Methotrexate coated AZA-BODIPY nanoparticles for chemotherapy, photothermal and photodynamic synergistic therapy

Abstract

Multifunctional chitosan-based nanoparticles were designed and synthesized by photosensitizer (PS) AZA-BODIPY grafting water-soluble chitosan as nanoshells and then loaded drug methotrexate (MTX) into the nanoshells, which generated chemotherapy, photothermal therapy (PTT), photodynamic therapy (PDT) and imaging into one system for synergistic therapy in vitro. The nanoshells in this designed nanostructure can serve as drug carriers to increase solubility, reduce toxicity and enhance the efficacy of synergistic PTT and PDT. Cell-viability indicated the low toxicity and safety of chitosan-based AZA-BODIPY nanoshells as carrier materials and the low-drug dosage of chitosan-based nanoparticles (half-maximal inhibitory concentration, IC₅₀ = 34.5 μg/mL) is lower than that of pure drug MTX (IC₅₀ = 56.9 μg/mL). Under light irradiation, photothermal temperature and MTT studies show that nanoparticles produce reactive oxygen species and exhibit photothermal conversion efficiency (38.3%). Thus, this study provides a multifunctional nanoparticle with chemotherapy, photothermal, photodynamic and imaging, synergistic therapy and diagnose for cancer treatment.

Introduction

Cancer, a malignant tumor, is the second most deadly factor in the world [1]. Compared with traditional methods of cancer treatment, in recent years, some new therapeutic methods such as photothermal therapy (PTT), photodynamic therapy (PDT), gene-targeted therapy, and immunotherapy have gradually became good complements to traditional treatments for cancer [[2], [3], [4], [5]]. Among these therapies, PDT and PTT have received extensive attention due to theirselves non-invasive, rapid therapeutic process, good cell killing effect, and reproducible operation. As for PTT, it refers to achieving therapeutic effects by illuminating the nanomaterials to generate heat, increasing the temperature of the tumor region, destroying the function of the cancer cells to induce their apoptosis or thermally ablating the tumor [[6], [7], [8], [9]]. PDT involves the conversion that the PS molecules absorb light energy and transter to an excited state after the PS molecules are excited by light. Due to the unstable excited state, the PS molecules transfer energy to the surrounding oxygen molecules or matrix during the return to the ground state, producing reactive oxygen species (ROS), such as singlet oxygen, hydroxyl radicals, and superoxide anion. Excessive ROS can interact with biomolecules (proteins, nucleic acids, etc.) in cancer cells, destroying their structures, thereby affecting their functions, ultimately inducing cancer cell death and achieving cancer treatment [10]. Some of the PS molecules, which are mostly composed of near-infrared fluorescent dyes. BODIPY as one of them, has significant photophysical properties, such as long excitation/emission wavelength, high molar absorption coefficient and fluorescence quantum yield. In recent years, researchers are interested in transferring the maximum absorption value of related fluorescent dyes to near infrared (NIR) region [11,12]. One of the most effective methods to obtain the maximum absorption red shift is to replace methoxy bridge carbon atoms with nitrogen, which obtaining AZA-boron dipyrrolide (AZA-BODIPY). Compared with similar derivatives of BODIPY, the red shift of wavelength is usually about 90 nm [13,14]. Herein, a photosensitizer (ABDP-SI) based on AZA-BODIPY with high absorption efficient and good photo-stability was designed and synthesized.

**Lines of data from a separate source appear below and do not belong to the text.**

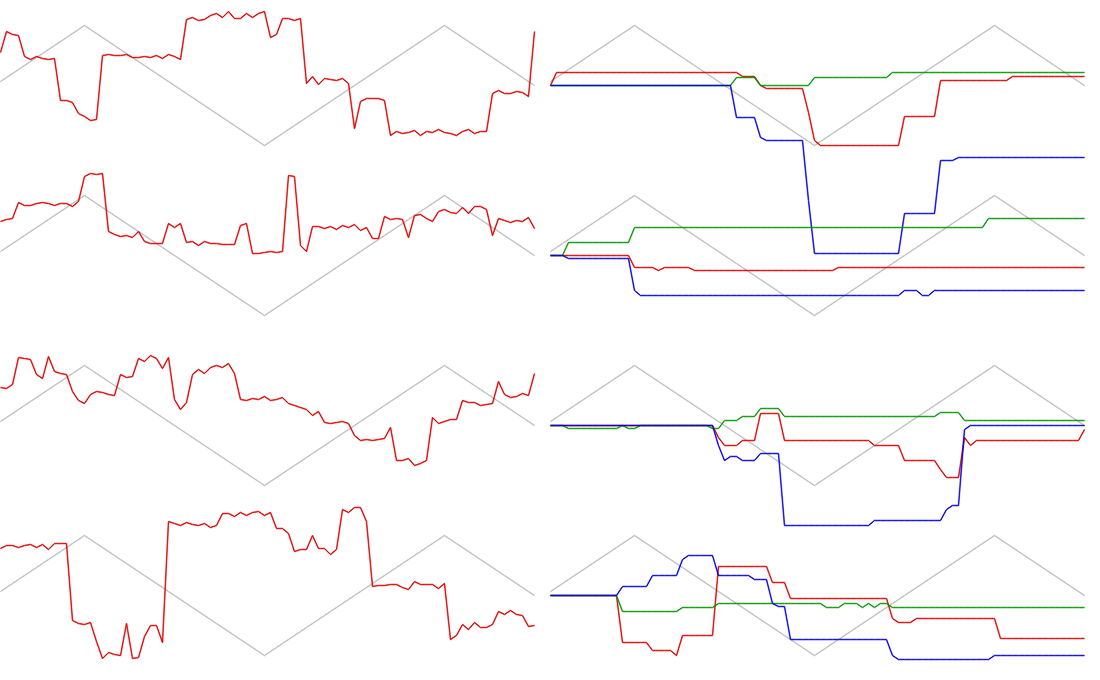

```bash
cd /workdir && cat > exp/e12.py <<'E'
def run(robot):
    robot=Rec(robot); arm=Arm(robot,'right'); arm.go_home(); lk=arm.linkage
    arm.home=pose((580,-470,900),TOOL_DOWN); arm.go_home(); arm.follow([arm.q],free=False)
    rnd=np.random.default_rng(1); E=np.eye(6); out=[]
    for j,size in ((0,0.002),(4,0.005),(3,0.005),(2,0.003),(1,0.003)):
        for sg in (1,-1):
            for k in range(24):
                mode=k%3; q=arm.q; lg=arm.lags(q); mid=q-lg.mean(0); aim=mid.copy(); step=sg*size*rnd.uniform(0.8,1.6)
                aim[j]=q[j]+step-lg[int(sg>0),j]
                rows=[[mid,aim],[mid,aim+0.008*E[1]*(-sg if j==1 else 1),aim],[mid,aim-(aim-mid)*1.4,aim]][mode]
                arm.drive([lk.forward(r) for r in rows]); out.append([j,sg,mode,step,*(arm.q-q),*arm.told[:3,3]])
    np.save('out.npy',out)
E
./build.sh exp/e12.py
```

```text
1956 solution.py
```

Most PS molecules are hydrophobic and readily aggregate in aqueous solution, which can affect biological activity, water solubility and singlet oxygen generation (SOG) [15]. Moreover, the accumulation of non-selective PS may have an adverse effect on normal cells. By stabilizing PS into target delivery carries comprising polymer nanoparticles, liposomes, and polymer micelles, the water stability and selective accumulation of PS can be improved in the targeted tissue [[16], [17], [18], [19], [20]]. Therefore, a hydrophilic chitosan chain was introduced to AZA-BODIPY to construct a hydrophilic unit of nanoparticle structure, and in which a water-insoluble drug methotrexate was entrapped. In vitro experiments have shown that Methotrexate coated AZA-BODIPY nanoparticles (MTX@CABS) with absorption in the NIR region has great photothermal and photodynamic effects (Scheme 1). In the light irradiation below, MTX@CABS exhibits excellent photodynamic performance, and the particle conversion effectively increases while increasing the irradiation power. Cellular uptake of MTX@CABS was studied by confocal laser scanning microscopy (CLSM). In addition, studies have been conducted on phototoxic and cytotoxic (HeLa) cell lines of human cervical cancer, indicating a obvious inhibitory effect on cancer cells.